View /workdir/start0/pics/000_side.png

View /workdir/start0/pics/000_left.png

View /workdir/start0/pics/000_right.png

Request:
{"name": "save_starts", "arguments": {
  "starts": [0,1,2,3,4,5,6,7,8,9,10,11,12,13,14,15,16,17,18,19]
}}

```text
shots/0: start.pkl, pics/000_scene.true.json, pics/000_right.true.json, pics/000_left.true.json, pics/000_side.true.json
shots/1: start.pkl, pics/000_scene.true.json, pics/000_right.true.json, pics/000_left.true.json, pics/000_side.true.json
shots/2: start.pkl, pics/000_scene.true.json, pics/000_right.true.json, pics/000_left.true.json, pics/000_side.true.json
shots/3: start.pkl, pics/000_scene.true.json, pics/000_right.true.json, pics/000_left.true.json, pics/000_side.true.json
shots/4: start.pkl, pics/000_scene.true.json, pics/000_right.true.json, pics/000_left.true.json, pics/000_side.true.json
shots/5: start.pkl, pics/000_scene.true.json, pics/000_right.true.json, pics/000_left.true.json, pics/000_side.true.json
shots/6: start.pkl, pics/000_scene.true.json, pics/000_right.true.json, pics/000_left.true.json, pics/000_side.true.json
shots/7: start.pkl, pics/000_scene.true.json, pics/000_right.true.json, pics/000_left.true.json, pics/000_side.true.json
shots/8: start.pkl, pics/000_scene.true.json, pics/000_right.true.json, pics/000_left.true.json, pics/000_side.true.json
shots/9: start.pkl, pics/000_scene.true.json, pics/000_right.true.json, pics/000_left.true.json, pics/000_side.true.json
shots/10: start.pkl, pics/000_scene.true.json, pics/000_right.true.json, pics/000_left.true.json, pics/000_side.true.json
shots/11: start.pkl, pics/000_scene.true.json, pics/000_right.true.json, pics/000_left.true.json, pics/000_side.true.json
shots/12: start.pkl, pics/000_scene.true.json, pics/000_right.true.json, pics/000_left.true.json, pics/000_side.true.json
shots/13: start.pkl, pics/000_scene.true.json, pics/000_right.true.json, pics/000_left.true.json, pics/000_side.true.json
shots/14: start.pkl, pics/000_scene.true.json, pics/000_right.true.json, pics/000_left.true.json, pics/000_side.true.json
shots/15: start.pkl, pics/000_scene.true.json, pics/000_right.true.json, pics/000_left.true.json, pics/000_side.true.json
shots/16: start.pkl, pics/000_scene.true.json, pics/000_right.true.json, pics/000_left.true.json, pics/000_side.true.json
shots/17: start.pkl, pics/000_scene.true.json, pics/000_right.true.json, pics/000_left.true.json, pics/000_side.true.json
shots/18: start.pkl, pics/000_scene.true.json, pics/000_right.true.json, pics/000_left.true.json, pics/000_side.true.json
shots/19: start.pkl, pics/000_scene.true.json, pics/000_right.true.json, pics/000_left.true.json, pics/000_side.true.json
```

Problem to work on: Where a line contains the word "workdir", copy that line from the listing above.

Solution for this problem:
View /workdir/start0/pics/000_side.png
View /workdir/start0/pics/000_left.png
View /workdir/start0/pics/000_right.png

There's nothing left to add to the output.